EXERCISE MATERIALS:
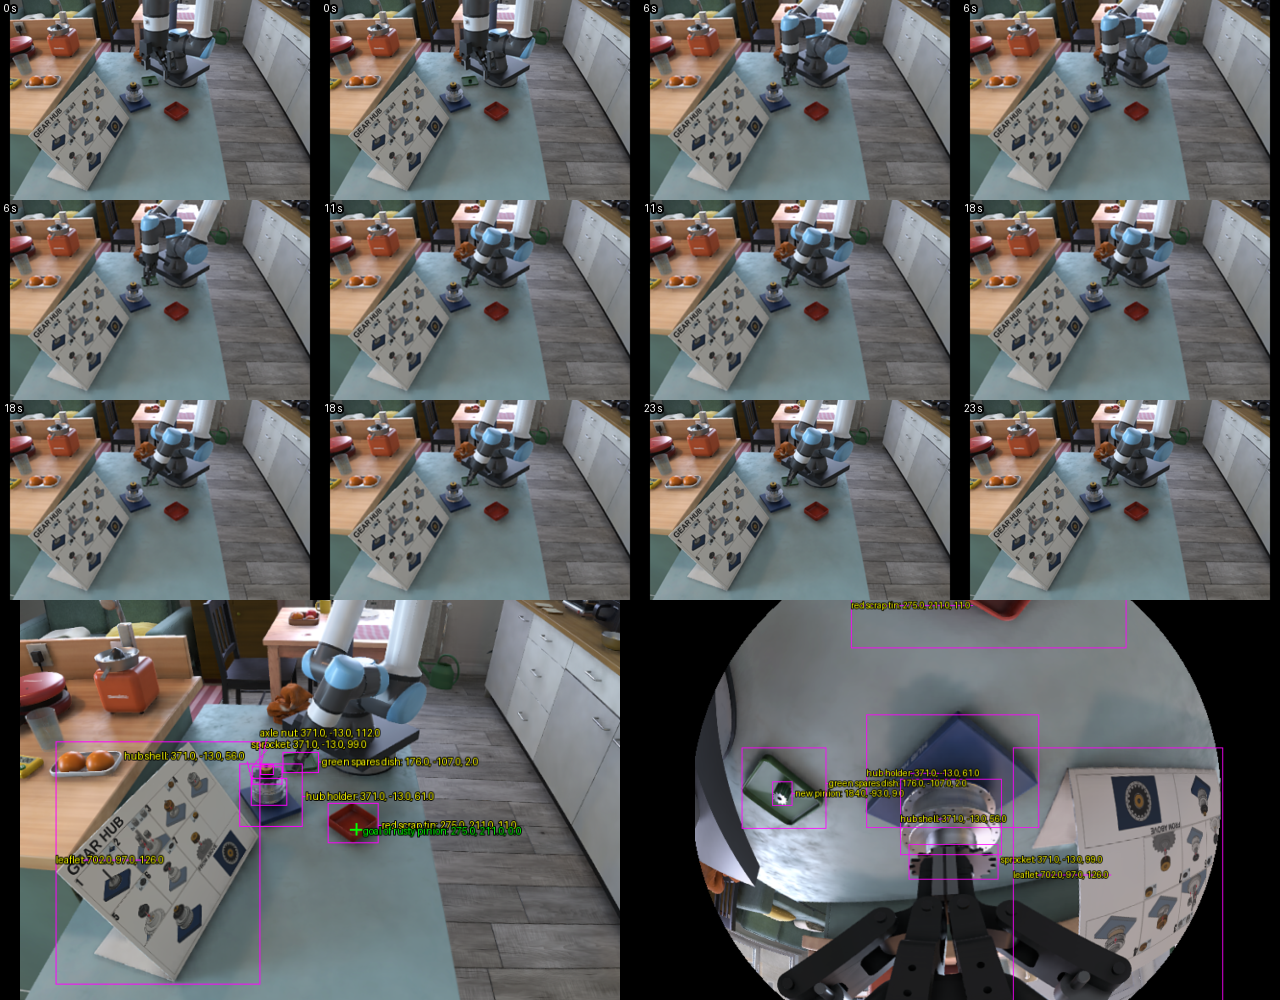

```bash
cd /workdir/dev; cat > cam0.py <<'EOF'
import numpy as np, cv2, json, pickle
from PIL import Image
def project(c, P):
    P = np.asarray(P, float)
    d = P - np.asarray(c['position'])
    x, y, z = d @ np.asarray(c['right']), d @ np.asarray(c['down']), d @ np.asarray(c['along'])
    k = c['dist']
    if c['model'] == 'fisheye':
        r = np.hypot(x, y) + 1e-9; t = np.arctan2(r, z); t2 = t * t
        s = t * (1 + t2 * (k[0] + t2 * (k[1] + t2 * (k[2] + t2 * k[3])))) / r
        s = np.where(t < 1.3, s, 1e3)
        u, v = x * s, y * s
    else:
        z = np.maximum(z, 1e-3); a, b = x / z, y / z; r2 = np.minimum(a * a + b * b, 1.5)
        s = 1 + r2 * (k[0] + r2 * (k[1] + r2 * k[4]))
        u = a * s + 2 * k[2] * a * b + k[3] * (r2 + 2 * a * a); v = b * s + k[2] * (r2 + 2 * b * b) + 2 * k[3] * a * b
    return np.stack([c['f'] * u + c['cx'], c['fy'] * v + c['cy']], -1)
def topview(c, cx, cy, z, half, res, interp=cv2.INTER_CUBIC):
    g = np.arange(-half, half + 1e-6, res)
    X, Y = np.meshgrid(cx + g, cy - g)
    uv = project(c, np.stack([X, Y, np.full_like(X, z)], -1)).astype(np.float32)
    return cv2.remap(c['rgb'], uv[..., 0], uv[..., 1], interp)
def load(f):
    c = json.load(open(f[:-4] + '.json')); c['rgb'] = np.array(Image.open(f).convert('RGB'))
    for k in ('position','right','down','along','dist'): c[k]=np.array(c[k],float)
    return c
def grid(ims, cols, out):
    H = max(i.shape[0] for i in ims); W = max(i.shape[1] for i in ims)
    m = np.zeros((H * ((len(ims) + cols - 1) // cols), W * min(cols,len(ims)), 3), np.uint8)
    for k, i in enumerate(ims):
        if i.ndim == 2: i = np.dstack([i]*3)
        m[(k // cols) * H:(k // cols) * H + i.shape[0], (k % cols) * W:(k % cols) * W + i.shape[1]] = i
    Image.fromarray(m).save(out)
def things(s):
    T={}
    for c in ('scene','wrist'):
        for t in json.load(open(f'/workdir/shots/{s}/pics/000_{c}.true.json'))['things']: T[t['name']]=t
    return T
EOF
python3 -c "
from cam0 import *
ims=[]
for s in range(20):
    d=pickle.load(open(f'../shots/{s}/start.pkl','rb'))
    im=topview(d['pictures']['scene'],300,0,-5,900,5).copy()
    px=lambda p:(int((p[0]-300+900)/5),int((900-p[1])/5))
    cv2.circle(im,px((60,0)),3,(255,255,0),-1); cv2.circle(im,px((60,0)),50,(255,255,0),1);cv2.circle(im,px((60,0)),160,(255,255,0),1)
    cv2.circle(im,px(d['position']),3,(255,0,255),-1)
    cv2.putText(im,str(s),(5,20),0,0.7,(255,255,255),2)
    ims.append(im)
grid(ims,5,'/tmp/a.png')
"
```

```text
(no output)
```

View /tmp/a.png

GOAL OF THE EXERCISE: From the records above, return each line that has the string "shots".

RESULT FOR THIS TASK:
        for t in json.load(open(f'/workdir/shots/{s}/pics/000_{c}.true.json'))['things']: T[t['name']]=t
    d=pickle.load(open(f'../shots/{s}/start.pkl','rb'))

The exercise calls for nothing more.